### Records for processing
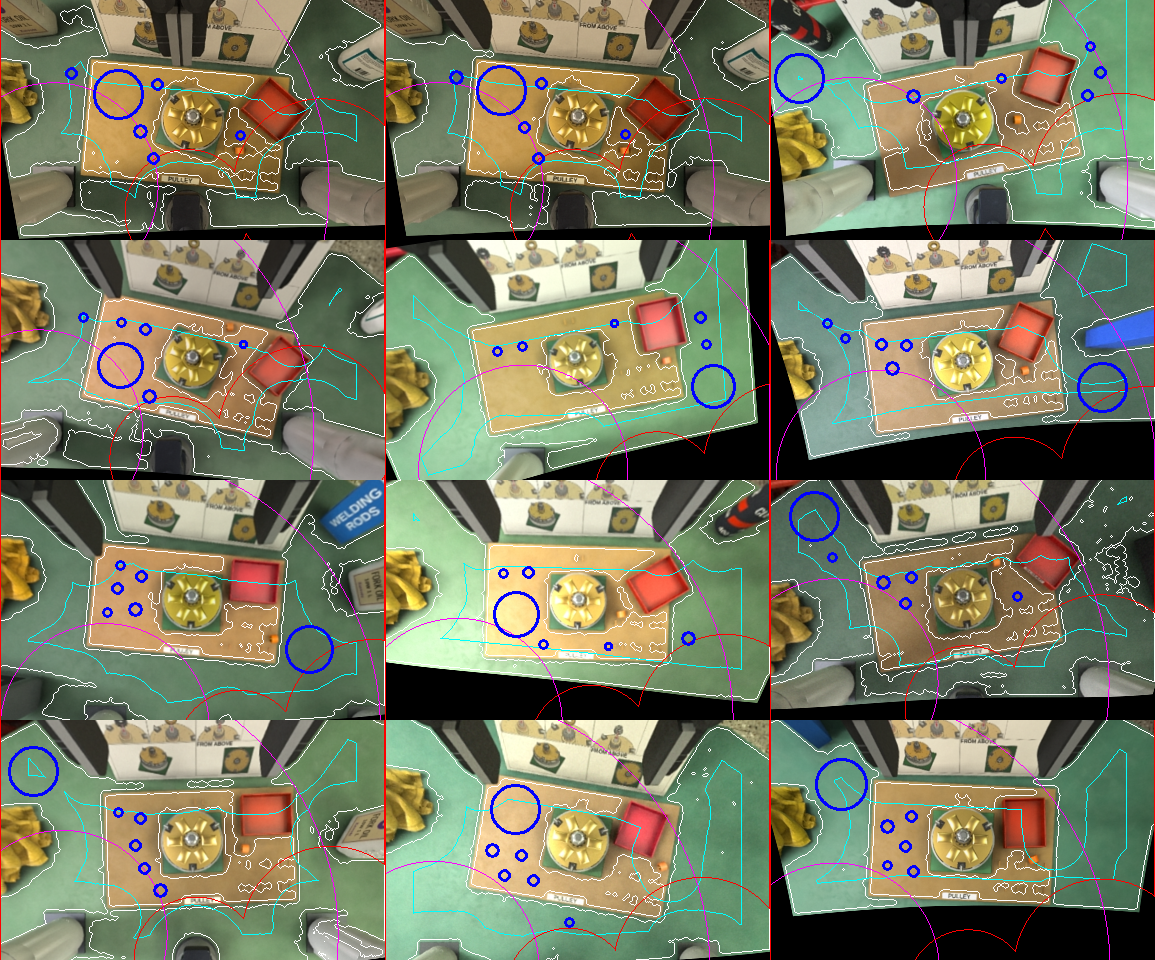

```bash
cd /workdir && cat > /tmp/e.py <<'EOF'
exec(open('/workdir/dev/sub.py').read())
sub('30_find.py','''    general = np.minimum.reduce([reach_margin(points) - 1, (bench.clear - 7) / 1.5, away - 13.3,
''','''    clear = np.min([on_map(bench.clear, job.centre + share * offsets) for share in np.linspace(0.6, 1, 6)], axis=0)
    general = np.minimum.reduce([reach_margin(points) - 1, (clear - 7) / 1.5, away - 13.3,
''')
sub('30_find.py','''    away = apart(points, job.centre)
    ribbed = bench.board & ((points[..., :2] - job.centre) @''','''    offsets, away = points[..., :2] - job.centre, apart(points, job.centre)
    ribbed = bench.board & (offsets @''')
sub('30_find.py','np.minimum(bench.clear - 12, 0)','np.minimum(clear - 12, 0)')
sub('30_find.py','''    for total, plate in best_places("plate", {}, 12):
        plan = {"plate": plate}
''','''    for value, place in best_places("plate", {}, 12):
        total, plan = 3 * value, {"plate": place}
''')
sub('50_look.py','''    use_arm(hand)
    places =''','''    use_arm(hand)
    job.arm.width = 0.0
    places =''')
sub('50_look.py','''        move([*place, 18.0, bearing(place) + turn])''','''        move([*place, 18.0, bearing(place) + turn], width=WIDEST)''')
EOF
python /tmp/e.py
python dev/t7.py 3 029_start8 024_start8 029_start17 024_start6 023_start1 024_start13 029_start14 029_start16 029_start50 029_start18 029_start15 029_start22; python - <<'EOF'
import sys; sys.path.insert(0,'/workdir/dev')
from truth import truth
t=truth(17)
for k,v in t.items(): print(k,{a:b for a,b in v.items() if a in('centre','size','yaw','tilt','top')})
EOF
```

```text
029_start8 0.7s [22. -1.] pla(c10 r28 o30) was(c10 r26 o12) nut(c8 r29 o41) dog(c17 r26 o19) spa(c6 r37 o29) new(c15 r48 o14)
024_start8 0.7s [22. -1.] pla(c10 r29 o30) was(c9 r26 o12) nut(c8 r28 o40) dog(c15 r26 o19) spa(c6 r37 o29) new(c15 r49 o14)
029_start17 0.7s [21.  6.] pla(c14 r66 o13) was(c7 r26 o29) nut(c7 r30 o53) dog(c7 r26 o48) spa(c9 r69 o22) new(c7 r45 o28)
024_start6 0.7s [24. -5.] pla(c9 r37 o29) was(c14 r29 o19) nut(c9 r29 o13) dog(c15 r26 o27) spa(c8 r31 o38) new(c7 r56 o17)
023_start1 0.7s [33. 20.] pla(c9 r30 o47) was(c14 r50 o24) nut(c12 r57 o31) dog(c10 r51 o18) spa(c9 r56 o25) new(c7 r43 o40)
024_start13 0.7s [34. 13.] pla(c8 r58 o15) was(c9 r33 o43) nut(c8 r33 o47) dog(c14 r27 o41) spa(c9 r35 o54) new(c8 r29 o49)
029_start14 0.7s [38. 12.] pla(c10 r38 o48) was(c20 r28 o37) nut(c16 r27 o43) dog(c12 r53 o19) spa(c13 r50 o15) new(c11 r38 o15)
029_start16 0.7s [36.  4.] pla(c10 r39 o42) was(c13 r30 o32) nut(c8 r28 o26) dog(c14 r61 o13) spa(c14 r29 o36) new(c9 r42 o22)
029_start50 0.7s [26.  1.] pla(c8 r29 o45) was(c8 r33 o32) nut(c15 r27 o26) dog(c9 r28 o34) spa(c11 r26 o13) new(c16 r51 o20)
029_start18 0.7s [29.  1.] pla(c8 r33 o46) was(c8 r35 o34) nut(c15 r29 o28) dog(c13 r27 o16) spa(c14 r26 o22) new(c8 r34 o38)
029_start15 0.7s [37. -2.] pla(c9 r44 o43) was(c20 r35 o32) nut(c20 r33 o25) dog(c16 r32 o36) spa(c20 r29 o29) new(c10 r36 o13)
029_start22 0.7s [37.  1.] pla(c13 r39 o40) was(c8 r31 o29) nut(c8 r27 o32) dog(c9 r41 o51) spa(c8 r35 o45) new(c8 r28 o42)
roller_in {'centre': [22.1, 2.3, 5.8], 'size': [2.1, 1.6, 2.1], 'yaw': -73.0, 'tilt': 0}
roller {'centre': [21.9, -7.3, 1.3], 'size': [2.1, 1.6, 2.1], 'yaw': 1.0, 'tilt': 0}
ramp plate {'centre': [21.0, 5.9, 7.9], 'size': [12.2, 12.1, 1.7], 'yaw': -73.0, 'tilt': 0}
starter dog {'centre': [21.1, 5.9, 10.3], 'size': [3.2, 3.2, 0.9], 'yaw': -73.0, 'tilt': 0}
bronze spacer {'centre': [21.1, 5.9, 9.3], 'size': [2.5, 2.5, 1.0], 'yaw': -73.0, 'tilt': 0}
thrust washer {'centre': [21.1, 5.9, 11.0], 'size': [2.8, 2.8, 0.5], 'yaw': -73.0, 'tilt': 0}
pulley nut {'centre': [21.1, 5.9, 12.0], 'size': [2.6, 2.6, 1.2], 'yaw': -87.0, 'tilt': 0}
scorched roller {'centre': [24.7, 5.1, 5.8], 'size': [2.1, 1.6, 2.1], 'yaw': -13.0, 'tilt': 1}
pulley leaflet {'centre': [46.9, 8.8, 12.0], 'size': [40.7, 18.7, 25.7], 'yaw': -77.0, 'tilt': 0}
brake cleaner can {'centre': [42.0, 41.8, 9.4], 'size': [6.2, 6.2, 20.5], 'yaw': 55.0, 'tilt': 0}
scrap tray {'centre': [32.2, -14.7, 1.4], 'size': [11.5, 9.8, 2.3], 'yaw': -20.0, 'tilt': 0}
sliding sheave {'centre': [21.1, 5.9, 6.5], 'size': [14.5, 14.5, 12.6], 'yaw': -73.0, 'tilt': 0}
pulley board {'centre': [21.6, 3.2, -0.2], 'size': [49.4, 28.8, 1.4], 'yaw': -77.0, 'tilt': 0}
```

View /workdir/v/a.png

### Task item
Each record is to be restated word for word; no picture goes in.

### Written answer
```bash
cd /workdir && cat > /tmp/e.py <<'EOF'
exec(open('/workdir/dev/sub.py').read())
sub('30_find.py','''    general = np.minimum.reduce([reach_margin(points) - 1, (bench.clear - 7) / 1.5, away - 13.3,
''','''    clear = np.min([on_map(bench.clear, job.centre + share * offsets) for share in np.linspace(0.6, 1, 6)], axis=0)
    general = np.minimum.reduce([reach_margin(points) - 1, (clear - 7) / 1.5, away - 13.3,
''')
sub('30_find.py','''    away = apart(points, job.centre)
    ribbed = bench.board & ((points[..., :2] - job.centre) @''','''    offsets, away = points[..., :2] - job.centre, apart(points, job.centre)
    ribbed = bench.board & (offsets @''')
sub('30_find.py','np.minimum(bench.clear - 12, 0)','np.minimum(clear - 12, 0)')
sub('30_find.py','''    for total, plate in best_places("plate", {}, 12):
        plan = {"plate": plate}
''','''    for value, place in best_places("plate", {}, 12):
        total, plan = 3 * value, {"plate": place}
''')
sub('50_look.py','''    use_arm(hand)
    places =''','''    use_arm(hand)
    job.arm.width = 0.0
    places =''')
sub('50_look.py','''        move([*place, 18.0, bearing(place) + turn])''','''        move([*place, 18.0, bearing(place) + turn], width=WIDEST)''')
EOF
python /tmp/e.py
python dev/t7.py 3 029_start8 024_start8 029_start17 024_start6 023_start1 024_start13 029_start14 029_start16 029_start50 029_start18 029_start15 029_start22; python - <<'EOF'
import sys; sys.path.insert(0,'/workdir/dev')
from truth import truth
t=truth(17)
for k,v in t.items(): print(k,{a:b for a,b in v.items() if a in('centre','size','yaw','tilt','top')})
EOF
```

```text
029_start8 0.7s [22. -1.] pla(c10 r28 o30) was(c10 r26 o12) nut(c8 r29 o41) dog(c17 r26 o19) spa(c6 r37 o29) new(c15 r48 o14)
024_start8 0.7s [22. -1.] pla(c10 r29 o30) was(c9 r26 o12) nut(c8 r28 o40) dog(c15 r26 o19) spa(c6 r37 o29) new(c15 r49 o14)
029_start17 0.7s [21.  6.] pla(c14 r66 o13) was(c7 r26 o29) nut(c7 r30 o53) dog(c7 r26 o48) spa(c9 r69 o22) new(c7 r45 o28)
024_start6 0.7s [24. -5.] pla(c9 r37 o29) was(c14 r29 o19) nut(c9 r29 o13) dog(c15 r26 o27) spa(c8 r31 o38) new(c7 r56 o17)
023_start1 0.7s [33. 20.] pla(c9 r30 o47) was(c14 r50 o24) nut(c12 r57 o31) dog(c10 r51 o18) spa(c9 r56 o25) new(c7 r43 o40)
024_start13 0.7s [34. 13.] pla(c8 r58 o15) was(c9 r33 o43) nut(c8 r33 o47) dog(c14 r27 o41) spa(c9 r35 o54) new(c8 r29 o49)
029_start14 0.7s [38. 12.] pla(c10 r38 o48) was(c20 r28 o37) nut(c16 r27 o43) dog(c12 r53 o19) spa(c13 r50 o15) new(c11 r38 o15)
029_start16 0.7s [36.  4.] pla(c10 r39 o42) was(c13 r30 o32) nut(c8 r28 o26) dog(c14 r61 o13) spa(c14 r29 o36) new(c9 r42 o22)
029_start50 0.7s [26.  1.] pla(c8 r29 o45) was(c8 r33 o32) nut(c15 r27 o26) dog(c9 r28 o34) spa(c11 r26 o13) new(c16 r51 o20)
029_start18 0.7s [29.  1.] pla(c8 r33 o46) was(c8 r35 o34) nut(c15 r29 o28) dog(c13 r27 o16) spa(c14 r26 o22) new(c8 r34 o38)
029_start15 0.7s [37. -2.] pla(c9 r44 o43) was(c20 r35 o32) nut(c20 r33 o25) dog(c16 r32 o36) spa(c20 r29 o29) new(c10 r36 o13)
029_start22 0.7s [37.  1.] pla(c13 r39 o40) was(c8 r31 o29) nut(c8 r27 o32) dog(c9 r41 o51) spa(c8 r35 o45) new(c8 r28 o42)
roller_in {'centre': [22.1, 2.3, 5.8], 'size': [2.1, 1.6, 2.1], 'yaw': -73.0, 'tilt': 0}
roller {'centre': [21.9, -7.3, 1.3], 'size': [2.1, 1.6, 2.1], 'yaw': 1.0, 'tilt': 0}
ramp plate {'centre': [21.0, 5.9, 7.9], 'size': [12.2, 12.1, 1.7], 'yaw': -73.0, 'tilt': 0}
starter dog {'centre': [21.1, 5.9, 10.3], 'size': [3.2, 3.2, 0.9], 'yaw': -73.0, 'tilt': 0}
bronze spacer {'centre': [21.1, 5.9, 9.3], 'size': [2.5, 2.5, 1.0], 'yaw': -73.0, 'tilt': 0}
thrust washer {'centre': [21.1, 5.9, 11.0], 'size': [2.8, 2.8, 0.5], 'yaw': -73.0, 'tilt': 0}
pulley nut {'centre': [21.1, 5.9, 12.0], 'size': [2.6, 2.6, 1.2], 'yaw': -87.0, 'tilt': 0}
scorched roller {'centre': [24.7, 5.1, 5.8], 'size': [2.1, 1.6, 2.1], 'yaw': -13.0, 'tilt': 1}
pulley leaflet {'centre': [46.9, 8.8, 12.0], 'size': [40.7, 18.7, 25.7], 'yaw': -77.0, 'tilt': 0}
brake cleaner can {'centre': [42.0, 41.8, 9.4], 'size': [6.2, 6.2, 20.5], 'yaw': 55.0, 'tilt': 0}
scrap tray {'centre': [32.2, -14.7, 1.4], 'size': [11.5, 9.8, 2.3], 'yaw': -20.0, 'tilt': 0}
sliding sheave {'centre': [21.1, 5.9, 6.5], 'size': [14.5, 14.5, 12.6], 'yaw': -73.0, 'tilt': 0}
pulley board {'centre': [21.6, 3.2, -0.2], 'size': [49.4, 28.8, 1.4], 'yaw': -77.0, 'tilt': 0}
```

View /workdir/v/a.png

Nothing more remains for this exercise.